From Freud's early work on hysteria and his account of the hysterical symptom as a representation of libidinal conflict, psychoanalysis has maintained a consistent interest in the human capacity to register how one thing may stand for another through symbolic structures and forms which can be identified and used in the consulting room. A concern with different forms of symbolising and of symbols themselves and what they make available to the human subject is central to all psychoanalytic theories. But these issues are by no means confined to psychoanalysis and have always been central to the human sciences and the humanities.The increased resort to questions of symbolisation so evident in contemporary psychoanalytic accounts derives from rather different theories of where symbols originate, their possible universality, and the psychological capacities on which they depend.
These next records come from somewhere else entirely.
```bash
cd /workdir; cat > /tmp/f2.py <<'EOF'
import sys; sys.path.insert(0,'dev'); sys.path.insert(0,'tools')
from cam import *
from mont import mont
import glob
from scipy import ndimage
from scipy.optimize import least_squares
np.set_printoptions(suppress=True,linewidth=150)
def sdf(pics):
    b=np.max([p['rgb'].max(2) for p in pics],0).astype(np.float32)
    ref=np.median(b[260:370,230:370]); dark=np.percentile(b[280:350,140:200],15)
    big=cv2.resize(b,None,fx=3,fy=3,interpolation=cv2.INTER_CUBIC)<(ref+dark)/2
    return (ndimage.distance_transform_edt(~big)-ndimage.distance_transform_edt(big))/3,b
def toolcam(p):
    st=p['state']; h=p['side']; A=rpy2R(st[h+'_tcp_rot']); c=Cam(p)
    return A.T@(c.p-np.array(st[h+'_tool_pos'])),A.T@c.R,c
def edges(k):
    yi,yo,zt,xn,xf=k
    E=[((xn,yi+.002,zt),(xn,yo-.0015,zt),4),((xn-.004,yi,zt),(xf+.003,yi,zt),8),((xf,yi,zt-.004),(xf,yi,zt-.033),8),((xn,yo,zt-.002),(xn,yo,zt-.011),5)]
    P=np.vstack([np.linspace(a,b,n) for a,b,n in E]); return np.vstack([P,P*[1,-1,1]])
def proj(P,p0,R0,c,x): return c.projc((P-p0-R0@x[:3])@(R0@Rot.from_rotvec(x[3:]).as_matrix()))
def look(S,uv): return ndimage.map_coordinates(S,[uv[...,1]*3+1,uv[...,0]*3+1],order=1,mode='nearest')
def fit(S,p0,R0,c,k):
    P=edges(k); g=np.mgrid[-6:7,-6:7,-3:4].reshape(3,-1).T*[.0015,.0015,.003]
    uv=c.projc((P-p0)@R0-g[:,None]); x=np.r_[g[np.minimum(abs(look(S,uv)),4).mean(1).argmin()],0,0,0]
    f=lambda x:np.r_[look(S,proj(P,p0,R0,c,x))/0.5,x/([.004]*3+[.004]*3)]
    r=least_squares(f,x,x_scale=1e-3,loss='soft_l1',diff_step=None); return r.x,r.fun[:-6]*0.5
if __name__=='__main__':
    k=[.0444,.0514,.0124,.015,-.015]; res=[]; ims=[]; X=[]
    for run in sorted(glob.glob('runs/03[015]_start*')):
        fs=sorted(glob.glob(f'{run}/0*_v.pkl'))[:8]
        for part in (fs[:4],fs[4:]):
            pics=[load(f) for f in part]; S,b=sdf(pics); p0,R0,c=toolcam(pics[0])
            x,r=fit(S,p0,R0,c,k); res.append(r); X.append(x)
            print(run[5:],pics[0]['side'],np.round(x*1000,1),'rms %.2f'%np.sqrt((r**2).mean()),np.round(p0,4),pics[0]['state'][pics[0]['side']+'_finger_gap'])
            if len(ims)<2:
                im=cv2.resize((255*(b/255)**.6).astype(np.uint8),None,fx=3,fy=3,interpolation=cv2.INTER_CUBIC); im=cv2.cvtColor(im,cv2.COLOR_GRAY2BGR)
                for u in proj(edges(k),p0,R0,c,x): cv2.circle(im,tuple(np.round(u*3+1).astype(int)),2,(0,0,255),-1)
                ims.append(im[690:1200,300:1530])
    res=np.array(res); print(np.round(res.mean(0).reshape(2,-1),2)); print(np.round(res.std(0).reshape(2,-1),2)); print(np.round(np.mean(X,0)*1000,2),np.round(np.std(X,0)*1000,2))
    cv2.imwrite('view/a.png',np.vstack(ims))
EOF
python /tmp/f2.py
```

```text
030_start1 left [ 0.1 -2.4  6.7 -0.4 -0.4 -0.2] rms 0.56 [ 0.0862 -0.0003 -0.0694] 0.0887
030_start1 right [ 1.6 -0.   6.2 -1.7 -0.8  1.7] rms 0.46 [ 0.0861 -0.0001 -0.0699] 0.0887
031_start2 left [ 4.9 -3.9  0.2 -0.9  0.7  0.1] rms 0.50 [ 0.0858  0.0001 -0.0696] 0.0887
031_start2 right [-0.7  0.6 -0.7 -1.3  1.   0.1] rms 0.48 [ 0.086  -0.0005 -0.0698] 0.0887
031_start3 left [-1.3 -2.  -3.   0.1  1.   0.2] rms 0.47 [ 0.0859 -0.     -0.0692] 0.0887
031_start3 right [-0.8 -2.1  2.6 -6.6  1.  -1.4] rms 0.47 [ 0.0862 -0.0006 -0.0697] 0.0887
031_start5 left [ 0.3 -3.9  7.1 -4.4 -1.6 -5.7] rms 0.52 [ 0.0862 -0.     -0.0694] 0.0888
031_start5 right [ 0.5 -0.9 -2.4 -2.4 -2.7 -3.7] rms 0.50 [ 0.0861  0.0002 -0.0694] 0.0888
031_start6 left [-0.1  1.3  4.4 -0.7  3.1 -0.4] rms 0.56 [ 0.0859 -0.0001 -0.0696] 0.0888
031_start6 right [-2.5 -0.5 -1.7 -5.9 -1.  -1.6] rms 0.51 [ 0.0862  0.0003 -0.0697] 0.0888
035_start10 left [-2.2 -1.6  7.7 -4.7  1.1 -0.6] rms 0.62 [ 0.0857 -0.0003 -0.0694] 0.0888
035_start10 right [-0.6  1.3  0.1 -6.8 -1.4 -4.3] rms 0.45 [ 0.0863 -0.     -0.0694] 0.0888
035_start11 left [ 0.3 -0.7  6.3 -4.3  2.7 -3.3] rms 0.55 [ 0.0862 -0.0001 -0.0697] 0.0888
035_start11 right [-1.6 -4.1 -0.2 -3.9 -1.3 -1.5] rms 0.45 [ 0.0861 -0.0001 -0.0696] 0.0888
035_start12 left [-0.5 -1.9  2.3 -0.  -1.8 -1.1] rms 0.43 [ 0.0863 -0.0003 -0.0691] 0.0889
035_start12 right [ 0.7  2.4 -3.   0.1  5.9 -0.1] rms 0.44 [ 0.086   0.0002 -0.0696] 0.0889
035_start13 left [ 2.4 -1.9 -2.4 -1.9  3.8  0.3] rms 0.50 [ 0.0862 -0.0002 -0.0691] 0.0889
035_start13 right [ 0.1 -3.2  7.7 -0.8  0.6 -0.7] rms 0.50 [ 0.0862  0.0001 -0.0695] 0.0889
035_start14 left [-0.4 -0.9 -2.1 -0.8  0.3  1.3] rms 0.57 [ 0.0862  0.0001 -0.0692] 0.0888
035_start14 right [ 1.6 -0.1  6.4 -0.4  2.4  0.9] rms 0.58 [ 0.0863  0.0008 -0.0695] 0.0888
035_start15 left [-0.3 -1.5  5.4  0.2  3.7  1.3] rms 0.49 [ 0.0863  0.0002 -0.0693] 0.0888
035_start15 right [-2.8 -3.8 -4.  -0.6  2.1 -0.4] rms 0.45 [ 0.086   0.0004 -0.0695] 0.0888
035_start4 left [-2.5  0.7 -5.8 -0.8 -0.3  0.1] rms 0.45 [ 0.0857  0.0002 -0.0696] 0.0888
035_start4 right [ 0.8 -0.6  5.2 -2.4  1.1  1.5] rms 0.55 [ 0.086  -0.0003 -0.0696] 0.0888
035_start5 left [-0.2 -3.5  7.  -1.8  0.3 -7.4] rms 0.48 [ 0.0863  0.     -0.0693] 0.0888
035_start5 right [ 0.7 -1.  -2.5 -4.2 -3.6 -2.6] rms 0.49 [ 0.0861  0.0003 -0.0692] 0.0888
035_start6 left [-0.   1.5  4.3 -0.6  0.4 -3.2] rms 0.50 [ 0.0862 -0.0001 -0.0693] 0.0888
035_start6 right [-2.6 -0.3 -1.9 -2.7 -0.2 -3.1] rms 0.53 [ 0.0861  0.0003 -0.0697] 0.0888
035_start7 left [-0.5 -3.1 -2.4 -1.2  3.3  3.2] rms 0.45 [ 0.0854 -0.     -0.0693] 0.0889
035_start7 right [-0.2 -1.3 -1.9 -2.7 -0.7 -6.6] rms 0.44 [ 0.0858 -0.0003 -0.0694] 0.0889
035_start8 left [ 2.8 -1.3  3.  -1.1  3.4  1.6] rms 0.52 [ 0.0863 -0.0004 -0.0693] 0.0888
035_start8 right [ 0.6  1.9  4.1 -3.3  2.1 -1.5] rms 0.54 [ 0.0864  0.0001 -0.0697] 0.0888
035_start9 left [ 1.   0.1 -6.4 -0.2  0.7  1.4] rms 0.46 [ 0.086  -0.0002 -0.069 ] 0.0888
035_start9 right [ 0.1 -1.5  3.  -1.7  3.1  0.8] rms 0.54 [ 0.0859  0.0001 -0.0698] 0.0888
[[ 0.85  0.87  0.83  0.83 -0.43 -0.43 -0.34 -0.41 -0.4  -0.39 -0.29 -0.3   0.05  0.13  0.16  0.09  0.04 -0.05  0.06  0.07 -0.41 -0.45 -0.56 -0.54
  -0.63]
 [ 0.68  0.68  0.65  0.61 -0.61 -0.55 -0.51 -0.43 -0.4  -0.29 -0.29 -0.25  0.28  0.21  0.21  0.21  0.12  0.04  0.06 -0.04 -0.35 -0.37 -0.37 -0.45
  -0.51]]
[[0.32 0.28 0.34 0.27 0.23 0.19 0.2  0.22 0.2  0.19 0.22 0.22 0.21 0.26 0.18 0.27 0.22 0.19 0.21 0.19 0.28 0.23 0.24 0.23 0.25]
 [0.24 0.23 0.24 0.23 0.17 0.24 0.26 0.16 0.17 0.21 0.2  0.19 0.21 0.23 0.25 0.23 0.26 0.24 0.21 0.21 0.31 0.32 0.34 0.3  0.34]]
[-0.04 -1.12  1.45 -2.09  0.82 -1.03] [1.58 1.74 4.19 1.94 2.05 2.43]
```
This conference brings together a range of scholars from the academy and the clinic to debate the continuing utility of a concept that seems indispensable but risks a serious loss of meaning through its over frequent invocation.

The papers will outline the specificity of different understandings across a range of theories and research to encourage discussion of how respective histories and emphases enable investigation of this concept's current fields of use. How diverse bodies of knowledge deploy 'symbolisation' should produce a more precise, more detailed understanding of the symbolic function.

Confirmed Keynote Speakers Include

Patricia Moran (University of Limerick, Ireland)

"There Are Always Two Deaths": Jean Rhys's Haunted Imaginary

Zeynep Bulut (Kings College London, UK)

Words, Sounds, Affects: Formation of Nonsense

Jan Kubik (University College London, UK)

Performing the Symbolisation of Political Chutzpah: Putin, Trump, and Kaczynski

Ken Robinson (British Psychoanalytical Society, UK)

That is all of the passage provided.